My husband has a Ford Taurus SHO. It is basically a supped up Taurus with a special engine. Ford only made a few of them and we, lucky souls, have one. Anyway, there is a problem with the cams where if they aren't fixed, the motor will blow up. Ford refuses to recognize the problem so owners are forced to find mechanics who specialize in the repair. Yeah, yeah, this is boring but there is a point. One of these magic men lives in the San Fernando Valley, about an hour from my house. So we packed up the tribe and took his car out there. He wrote down the directions and I made a copy. Stupidly, I did not ask him to clarify his directions. So off we go on the myriad of freeways to get to this guy's house. I misread the directions and took a different freeway. I ended up going 14 miles out of my way. What's worse is the freeway I was on was jammed and I wasn't moving. The kids were okay, I've got a dvd player in the car. I figured I was lost and called hubby. He didn't answer. Here is what makes me the total idiot: since I was at a standstill, I decided to...put the address in my GPS system. Golly, seems I really was lost. Yes, I have a GPS and didn't use it. DUH!!!
Finally got my self headed in the right direction. Hubby calls, he forgot to take the phone out of his car and keep it in his pocket while he was busy talking cars with fellow car dudes. After this whole fiasco, we decided to go out to lunch. My son thinks Denny's is haute cuisine so we go there and have the waitress who speaks no English and messes up the order. I'm finally home but I have a trip to Costco planned with the three kids in tow. I'm a glutton for punishment.
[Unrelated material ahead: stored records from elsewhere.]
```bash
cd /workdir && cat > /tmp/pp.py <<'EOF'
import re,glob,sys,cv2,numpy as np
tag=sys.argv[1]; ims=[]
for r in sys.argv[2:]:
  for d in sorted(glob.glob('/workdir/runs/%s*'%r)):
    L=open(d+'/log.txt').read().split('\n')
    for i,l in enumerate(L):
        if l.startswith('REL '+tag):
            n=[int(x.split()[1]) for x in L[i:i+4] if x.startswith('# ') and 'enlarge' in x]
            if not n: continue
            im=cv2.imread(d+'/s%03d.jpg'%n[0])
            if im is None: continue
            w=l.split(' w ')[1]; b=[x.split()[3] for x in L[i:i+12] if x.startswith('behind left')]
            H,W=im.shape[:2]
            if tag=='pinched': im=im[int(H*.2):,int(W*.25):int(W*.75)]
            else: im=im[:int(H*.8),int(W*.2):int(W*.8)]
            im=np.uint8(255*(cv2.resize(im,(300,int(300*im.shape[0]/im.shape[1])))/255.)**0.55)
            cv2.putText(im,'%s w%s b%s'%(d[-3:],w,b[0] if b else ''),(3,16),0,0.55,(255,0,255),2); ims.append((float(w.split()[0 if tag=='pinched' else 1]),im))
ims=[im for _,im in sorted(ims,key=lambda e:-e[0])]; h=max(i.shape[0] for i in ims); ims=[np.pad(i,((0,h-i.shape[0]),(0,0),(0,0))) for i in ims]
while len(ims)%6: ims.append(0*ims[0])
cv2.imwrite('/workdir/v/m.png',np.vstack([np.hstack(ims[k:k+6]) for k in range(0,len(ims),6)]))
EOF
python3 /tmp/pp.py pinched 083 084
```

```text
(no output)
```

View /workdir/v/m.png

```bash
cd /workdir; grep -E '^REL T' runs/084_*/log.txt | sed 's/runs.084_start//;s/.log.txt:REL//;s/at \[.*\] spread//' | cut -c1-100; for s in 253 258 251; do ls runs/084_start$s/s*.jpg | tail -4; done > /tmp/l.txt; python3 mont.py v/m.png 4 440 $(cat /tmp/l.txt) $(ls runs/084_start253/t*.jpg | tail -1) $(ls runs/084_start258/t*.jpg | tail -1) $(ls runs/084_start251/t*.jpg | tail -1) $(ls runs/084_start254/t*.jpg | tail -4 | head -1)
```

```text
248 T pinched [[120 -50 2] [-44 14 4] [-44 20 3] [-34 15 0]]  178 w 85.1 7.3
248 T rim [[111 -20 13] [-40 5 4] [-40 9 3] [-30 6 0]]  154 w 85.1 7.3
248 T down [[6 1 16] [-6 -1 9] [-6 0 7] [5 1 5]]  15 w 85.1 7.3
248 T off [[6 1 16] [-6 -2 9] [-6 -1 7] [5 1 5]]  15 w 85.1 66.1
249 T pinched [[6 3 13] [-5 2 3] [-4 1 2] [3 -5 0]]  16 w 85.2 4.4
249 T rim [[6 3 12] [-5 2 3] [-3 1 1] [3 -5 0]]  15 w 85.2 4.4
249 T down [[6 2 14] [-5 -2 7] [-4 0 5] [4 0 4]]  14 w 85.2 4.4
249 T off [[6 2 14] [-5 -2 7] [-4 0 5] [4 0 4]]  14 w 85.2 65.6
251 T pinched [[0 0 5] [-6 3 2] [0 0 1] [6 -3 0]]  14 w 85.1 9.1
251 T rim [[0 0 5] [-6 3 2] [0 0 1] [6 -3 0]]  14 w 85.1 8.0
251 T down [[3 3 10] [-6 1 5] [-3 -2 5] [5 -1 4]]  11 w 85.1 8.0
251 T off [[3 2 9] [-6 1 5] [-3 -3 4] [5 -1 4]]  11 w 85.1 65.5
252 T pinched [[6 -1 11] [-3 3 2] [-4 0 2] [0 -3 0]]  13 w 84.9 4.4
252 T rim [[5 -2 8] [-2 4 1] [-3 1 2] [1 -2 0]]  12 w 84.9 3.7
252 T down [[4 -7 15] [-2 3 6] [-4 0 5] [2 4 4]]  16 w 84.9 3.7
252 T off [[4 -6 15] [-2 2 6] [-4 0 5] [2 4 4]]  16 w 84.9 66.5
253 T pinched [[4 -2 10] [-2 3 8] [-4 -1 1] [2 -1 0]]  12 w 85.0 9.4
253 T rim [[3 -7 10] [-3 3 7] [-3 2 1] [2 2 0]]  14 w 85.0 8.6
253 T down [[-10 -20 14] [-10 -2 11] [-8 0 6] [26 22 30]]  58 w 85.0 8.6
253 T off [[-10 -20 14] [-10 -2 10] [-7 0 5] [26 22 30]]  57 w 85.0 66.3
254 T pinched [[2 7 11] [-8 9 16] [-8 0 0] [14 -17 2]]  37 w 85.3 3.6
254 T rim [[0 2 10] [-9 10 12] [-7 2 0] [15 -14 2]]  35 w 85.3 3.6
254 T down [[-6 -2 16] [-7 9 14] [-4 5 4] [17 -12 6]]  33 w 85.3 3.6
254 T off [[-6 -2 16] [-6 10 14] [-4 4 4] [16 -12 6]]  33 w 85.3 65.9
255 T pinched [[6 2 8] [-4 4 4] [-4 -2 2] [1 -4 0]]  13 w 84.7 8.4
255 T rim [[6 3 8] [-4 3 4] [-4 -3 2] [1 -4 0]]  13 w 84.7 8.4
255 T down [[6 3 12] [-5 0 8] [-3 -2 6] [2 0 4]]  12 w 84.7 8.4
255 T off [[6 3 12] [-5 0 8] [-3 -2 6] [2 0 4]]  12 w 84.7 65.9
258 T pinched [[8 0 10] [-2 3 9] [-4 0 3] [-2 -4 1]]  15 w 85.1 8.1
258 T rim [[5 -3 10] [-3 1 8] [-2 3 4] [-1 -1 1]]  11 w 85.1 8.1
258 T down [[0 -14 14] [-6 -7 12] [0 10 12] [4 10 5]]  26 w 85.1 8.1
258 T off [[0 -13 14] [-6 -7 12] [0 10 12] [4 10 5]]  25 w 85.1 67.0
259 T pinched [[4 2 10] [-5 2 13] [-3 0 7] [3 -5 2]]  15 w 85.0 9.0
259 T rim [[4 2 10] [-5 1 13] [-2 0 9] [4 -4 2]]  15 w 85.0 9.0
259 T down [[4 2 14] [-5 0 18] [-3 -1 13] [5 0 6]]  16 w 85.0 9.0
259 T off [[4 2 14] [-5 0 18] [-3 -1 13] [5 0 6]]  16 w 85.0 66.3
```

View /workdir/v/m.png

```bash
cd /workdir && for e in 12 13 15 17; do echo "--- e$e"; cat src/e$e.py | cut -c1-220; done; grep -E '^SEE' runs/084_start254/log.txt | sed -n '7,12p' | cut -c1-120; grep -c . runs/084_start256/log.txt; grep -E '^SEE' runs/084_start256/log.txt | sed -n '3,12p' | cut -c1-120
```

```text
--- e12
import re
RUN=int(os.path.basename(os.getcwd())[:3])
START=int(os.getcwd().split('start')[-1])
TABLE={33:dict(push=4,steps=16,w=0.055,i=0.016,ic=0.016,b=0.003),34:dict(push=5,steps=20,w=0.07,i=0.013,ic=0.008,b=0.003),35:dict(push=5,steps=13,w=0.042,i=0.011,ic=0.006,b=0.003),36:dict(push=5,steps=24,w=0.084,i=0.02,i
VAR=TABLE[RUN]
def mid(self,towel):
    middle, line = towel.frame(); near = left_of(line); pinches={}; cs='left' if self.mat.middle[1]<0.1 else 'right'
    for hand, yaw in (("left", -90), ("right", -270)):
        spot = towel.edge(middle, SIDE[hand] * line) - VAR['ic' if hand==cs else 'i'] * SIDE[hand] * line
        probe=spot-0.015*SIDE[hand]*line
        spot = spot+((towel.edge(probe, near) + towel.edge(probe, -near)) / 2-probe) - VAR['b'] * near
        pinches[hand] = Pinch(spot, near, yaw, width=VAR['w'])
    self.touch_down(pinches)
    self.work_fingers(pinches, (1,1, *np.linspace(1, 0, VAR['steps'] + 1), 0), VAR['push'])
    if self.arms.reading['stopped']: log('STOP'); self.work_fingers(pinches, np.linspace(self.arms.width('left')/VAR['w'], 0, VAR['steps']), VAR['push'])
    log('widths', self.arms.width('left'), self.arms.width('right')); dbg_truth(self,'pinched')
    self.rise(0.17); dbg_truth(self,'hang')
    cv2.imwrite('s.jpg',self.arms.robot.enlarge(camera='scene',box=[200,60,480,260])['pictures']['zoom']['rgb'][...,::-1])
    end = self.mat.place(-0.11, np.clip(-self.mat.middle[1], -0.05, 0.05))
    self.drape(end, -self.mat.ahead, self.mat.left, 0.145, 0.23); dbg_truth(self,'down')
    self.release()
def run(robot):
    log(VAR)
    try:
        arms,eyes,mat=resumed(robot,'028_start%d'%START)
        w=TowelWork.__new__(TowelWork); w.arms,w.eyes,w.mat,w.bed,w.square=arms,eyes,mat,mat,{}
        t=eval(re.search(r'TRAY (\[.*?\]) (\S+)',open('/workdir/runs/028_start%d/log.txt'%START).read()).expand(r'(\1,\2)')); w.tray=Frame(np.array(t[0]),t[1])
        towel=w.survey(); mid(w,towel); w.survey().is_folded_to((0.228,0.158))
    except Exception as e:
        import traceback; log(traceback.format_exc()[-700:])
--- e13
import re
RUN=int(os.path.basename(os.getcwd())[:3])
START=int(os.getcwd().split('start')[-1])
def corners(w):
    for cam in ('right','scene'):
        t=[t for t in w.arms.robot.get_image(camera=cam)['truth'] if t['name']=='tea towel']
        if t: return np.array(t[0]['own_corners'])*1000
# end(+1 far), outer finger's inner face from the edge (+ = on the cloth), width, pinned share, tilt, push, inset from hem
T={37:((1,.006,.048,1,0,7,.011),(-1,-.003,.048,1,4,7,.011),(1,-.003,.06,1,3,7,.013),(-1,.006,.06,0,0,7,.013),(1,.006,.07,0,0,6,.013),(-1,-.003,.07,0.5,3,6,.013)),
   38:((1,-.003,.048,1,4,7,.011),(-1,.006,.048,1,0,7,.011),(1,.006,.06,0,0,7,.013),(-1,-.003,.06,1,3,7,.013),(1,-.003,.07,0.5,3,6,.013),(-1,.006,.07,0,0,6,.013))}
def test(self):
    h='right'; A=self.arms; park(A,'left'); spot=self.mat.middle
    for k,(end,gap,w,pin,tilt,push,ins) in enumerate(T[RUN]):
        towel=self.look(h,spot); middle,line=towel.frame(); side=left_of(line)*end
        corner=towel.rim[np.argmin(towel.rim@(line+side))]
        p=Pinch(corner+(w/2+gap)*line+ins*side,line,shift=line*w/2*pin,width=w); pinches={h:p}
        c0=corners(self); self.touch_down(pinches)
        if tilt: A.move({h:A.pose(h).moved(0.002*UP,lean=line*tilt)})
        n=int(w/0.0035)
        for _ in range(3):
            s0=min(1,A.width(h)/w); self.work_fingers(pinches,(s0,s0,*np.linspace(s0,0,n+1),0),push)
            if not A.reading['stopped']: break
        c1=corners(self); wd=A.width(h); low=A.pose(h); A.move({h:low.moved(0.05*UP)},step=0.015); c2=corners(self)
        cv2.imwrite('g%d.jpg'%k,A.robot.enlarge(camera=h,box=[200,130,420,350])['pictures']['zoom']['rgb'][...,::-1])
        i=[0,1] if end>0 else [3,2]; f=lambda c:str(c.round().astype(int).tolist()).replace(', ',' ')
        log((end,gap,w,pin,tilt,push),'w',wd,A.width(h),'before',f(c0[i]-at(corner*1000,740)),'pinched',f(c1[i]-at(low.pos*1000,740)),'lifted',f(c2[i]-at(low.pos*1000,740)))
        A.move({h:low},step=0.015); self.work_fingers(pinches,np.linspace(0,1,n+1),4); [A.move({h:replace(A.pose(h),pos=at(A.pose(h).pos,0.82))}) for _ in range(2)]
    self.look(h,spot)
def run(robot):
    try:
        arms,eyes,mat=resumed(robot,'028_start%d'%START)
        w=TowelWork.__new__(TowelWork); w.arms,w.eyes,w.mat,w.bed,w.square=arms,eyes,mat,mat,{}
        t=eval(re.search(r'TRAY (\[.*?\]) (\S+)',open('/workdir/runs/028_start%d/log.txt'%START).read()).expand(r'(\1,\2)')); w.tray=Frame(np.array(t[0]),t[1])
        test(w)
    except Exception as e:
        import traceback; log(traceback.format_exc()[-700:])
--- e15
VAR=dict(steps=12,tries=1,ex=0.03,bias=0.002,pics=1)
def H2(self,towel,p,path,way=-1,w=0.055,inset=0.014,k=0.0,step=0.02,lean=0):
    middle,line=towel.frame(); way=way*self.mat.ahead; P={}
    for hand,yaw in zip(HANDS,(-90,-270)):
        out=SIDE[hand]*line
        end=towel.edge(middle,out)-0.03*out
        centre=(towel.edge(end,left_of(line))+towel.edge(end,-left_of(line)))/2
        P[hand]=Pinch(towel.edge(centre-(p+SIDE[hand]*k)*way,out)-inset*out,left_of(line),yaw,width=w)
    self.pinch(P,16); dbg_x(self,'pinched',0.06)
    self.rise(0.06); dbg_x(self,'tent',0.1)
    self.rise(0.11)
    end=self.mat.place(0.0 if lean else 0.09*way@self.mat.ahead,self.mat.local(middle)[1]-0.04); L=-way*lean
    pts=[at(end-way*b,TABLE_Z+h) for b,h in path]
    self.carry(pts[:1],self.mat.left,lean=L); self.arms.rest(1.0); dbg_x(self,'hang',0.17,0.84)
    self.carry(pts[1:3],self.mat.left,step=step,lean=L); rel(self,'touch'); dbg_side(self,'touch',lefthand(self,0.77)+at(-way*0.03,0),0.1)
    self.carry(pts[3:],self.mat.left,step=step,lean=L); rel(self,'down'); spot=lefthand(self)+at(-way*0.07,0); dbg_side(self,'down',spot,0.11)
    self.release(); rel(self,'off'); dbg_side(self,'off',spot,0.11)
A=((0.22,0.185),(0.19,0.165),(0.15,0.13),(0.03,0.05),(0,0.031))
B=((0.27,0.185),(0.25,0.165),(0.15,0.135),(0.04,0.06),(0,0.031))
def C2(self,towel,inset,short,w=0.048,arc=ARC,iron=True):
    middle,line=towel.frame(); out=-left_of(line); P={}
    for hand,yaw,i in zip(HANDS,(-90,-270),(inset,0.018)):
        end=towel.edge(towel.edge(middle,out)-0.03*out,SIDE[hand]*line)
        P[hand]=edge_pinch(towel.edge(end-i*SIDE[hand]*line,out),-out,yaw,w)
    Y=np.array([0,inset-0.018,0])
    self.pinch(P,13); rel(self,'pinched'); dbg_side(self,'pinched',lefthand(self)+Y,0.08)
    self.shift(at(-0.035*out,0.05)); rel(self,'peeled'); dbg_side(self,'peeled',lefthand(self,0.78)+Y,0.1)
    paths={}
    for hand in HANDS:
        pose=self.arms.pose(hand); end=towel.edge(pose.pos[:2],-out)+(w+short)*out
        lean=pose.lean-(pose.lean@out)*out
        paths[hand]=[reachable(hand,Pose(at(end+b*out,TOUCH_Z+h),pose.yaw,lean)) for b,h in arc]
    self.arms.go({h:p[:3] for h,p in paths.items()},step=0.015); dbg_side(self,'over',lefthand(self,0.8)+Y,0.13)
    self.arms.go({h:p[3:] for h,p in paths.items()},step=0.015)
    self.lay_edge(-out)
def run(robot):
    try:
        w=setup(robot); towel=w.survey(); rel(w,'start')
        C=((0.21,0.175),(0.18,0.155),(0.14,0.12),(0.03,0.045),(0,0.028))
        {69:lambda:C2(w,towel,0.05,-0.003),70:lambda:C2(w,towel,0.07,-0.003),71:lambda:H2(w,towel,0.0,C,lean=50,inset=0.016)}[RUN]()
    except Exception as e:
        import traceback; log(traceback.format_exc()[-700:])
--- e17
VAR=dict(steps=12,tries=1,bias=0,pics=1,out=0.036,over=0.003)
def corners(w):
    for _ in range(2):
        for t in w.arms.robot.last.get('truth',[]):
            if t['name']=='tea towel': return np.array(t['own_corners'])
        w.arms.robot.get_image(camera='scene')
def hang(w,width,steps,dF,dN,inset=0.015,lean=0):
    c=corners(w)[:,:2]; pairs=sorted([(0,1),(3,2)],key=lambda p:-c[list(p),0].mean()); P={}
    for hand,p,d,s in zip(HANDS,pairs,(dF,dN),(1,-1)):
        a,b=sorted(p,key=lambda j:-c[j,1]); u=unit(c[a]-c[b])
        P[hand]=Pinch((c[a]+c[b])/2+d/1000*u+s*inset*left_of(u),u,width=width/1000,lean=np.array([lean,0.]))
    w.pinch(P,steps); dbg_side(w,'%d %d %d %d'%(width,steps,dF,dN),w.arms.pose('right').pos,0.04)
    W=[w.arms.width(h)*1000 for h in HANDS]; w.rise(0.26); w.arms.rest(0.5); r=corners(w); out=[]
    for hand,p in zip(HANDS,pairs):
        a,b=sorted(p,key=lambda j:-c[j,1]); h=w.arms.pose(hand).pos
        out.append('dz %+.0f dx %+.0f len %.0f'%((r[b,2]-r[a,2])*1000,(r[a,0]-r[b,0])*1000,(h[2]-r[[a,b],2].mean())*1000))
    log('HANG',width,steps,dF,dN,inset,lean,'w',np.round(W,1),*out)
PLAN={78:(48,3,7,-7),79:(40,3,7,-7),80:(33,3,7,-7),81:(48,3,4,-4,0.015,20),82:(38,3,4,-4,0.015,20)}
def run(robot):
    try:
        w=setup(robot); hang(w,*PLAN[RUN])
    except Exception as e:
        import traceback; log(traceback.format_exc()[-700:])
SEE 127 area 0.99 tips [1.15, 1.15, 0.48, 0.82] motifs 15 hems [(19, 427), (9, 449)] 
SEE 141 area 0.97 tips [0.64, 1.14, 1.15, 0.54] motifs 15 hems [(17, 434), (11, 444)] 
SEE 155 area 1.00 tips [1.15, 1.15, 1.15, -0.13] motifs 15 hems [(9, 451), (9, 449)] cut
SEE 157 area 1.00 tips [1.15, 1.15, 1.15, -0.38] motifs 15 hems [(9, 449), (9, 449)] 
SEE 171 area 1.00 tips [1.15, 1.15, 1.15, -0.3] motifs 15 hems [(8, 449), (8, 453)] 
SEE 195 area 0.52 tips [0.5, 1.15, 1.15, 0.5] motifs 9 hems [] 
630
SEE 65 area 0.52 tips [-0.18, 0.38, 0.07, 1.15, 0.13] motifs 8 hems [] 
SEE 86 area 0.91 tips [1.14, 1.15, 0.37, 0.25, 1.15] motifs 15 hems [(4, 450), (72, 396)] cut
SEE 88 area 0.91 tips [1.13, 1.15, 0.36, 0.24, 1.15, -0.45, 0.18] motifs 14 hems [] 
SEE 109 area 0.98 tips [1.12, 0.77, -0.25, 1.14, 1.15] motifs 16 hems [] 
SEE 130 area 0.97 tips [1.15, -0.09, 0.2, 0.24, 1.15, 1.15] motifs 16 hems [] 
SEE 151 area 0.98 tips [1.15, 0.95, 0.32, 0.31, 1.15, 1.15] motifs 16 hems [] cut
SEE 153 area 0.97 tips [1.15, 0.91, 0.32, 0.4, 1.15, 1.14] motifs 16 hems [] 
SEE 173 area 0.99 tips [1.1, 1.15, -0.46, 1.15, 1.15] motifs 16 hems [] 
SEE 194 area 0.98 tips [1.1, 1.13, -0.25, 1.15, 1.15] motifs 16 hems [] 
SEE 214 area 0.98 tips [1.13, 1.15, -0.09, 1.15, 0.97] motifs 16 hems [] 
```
Writing is going well, I am up to 20K words on my WIP, but I have discovered why we always have maids and footmen in romance novels. I spent a chunk of the day researching water systems in 18th century London. It would have been much easier to have just ordered the servant to bring it up and not worried about it. But I get a bug in my brain and I can't let it go. I did figure out the wealthy of London all had water piped into their homes, but from there I couldn't figure out what else happened. Did she pump it with a pump? Did she turn the knob on her Delta nickel-plated faucet? I am still unsure. However, there seems to be an obsession with toilets and sewage amongst scholars. I learned far more than I would have liked about 18th century cesspits. I don't know about you, but my romantic novel characters don't need to go to the bathroom. Bathrooms are there so they can have sex in the shower or look in the mirror.